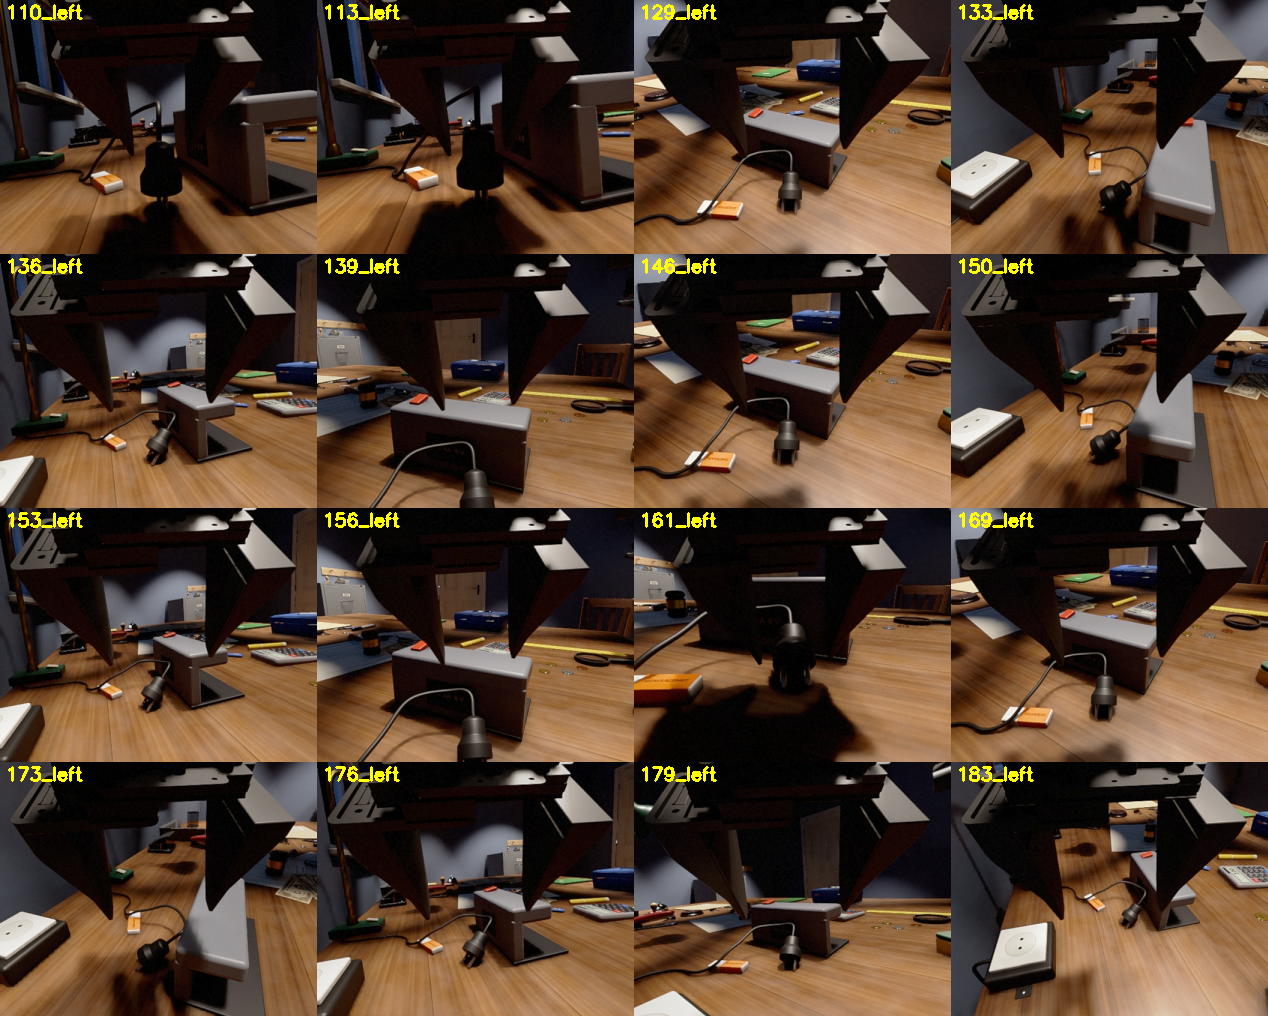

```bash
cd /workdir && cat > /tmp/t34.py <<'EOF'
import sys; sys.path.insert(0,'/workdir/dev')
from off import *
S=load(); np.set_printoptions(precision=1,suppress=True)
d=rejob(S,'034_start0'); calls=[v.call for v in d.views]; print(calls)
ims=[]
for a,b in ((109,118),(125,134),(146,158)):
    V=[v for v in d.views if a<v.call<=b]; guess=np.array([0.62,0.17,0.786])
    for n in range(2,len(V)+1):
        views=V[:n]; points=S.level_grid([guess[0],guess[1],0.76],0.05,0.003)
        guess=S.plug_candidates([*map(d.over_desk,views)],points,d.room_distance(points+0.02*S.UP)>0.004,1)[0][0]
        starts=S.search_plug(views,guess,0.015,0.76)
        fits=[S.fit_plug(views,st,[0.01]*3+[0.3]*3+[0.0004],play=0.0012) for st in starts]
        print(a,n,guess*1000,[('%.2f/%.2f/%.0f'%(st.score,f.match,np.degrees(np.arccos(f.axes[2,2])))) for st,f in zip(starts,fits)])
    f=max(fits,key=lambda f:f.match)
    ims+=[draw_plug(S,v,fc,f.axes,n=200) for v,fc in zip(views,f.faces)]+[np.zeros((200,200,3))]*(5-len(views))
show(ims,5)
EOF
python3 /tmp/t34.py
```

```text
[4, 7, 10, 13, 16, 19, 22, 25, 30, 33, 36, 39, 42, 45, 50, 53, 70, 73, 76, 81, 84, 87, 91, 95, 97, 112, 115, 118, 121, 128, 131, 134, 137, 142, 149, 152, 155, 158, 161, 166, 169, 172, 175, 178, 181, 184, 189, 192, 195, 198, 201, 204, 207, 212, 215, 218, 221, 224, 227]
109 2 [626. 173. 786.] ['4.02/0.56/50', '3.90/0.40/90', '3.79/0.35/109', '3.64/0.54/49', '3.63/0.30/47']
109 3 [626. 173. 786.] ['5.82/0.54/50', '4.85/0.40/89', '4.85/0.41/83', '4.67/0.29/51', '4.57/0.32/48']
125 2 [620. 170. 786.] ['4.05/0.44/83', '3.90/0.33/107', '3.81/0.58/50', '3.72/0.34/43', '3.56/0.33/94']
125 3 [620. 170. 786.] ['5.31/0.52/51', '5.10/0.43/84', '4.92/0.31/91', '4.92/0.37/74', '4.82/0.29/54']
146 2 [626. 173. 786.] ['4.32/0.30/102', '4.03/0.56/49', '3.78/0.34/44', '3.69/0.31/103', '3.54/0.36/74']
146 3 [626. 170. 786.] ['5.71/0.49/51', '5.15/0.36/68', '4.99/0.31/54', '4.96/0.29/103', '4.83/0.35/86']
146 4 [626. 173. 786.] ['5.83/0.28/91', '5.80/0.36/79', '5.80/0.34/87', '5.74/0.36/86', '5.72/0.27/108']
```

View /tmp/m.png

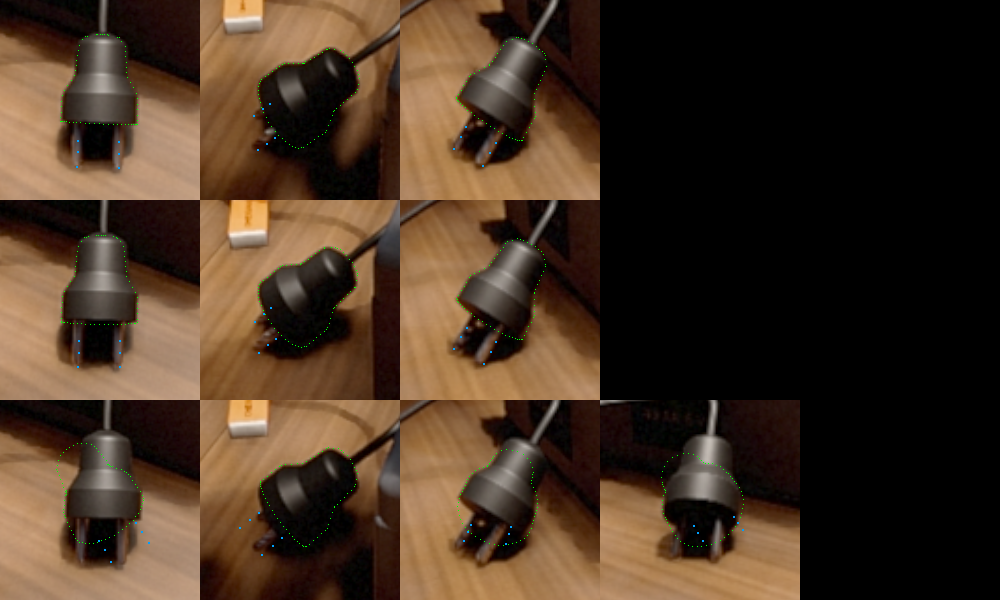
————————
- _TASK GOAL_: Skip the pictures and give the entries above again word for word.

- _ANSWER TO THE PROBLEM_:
```bash
cd /workdir && cat > /tmp/t34.py <<'EOF'
import sys; sys.path.insert(0,'/workdir/dev')
from off import *
S=load(); np.set_printoptions(precision=1,suppress=True)
d=rejob(S,'034_start0'); calls=[v.call for v in d.views]; print(calls)
ims=[]
for a,b in ((109,118),(125,134),(146,158)):
    V=[v for v in d.views if a<v.call<=b]; guess=np.array([0.62,0.17,0.786])
    for n in range(2,len(V)+1):
        views=V[:n]; points=S.level_grid([guess[0],guess[1],0.76],0.05,0.003)
        guess=S.plug_candidates([*map(d.over_desk,views)],points,d.room_distance(points+0.02*S.UP)>0.004,1)[0][0]
        starts=S.search_plug(views,guess,0.015,0.76)
        fits=[S.fit_plug(views,st,[0.01]*3+[0.3]*3+[0.0004],play=0.0012) for st in starts]
        print(a,n,guess*1000,[('%.2f/%.2f/%.0f'%(st.score,f.match,np.degrees(np.arccos(f.axes[2,2])))) for st,f in zip(starts,fits)])
    f=max(fits,key=lambda f:f.match)
    ims+=[draw_plug(S,v,fc,f.axes,n=200) for v,fc in zip(views,f.faces)]+[np.zeros((200,200,3))]*(5-len(views))
show(ims,5)
EOF
python3 /tmp/t34.py
```

```text
[4, 7, 10, 13, 16, 19, 22, 25, 30, 33, 36, 39, 42, 45, 50, 53, 70, 73, 76, 81, 84, 87, 91, 95, 97, 112, 115, 118, 121, 128, 131, 134, 137, 142, 149, 152, 155, 158, 161, 166, 169, 172, 175, 178, 181, 184, 189, 192, 195, 198, 201, 204, 207, 212, 215, 218, 221, 224, 227]
109 2 [626. 173. 786.] ['4.02/0.56/50', '3.90/0.40/90', '3.79/0.35/109', '3.64/0.54/49', '3.63/0.30/47']
109 3 [626. 173. 786.] ['5.82/0.54/50', '4.85/0.40/89', '4.85/0.41/83', '4.67/0.29/51', '4.57/0.32/48']
125 2 [620. 170. 786.] ['4.05/0.44/83', '3.90/0.33/107', '3.81/0.58/50', '3.72/0.34/43', '3.56/0.33/94']
125 3 [620. 170. 786.] ['5.31/0.52/51', '5.10/0.43/84', '4.92/0.31/91', '4.92/0.37/74', '4.82/0.29/54']
146 2 [626. 173. 786.] ['4.32/0.30/102', '4.03/0.56/49', '3.78/0.34/44', '3.69/0.31/103', '3.54/0.36/74']
146 3 [626. 170. 786.] ['5.71/0.49/51', '5.15/0.36/68', '4.99/0.31/54', '4.96/0.29/103', '4.83/0.35/86']
146 4 [626. 173. 786.] ['5.83/0.28/91', '5.80/0.36/79', '5.80/0.34/87', '5.74/0.36/86', '5.72/0.27/108']
```

View /tmp/m.png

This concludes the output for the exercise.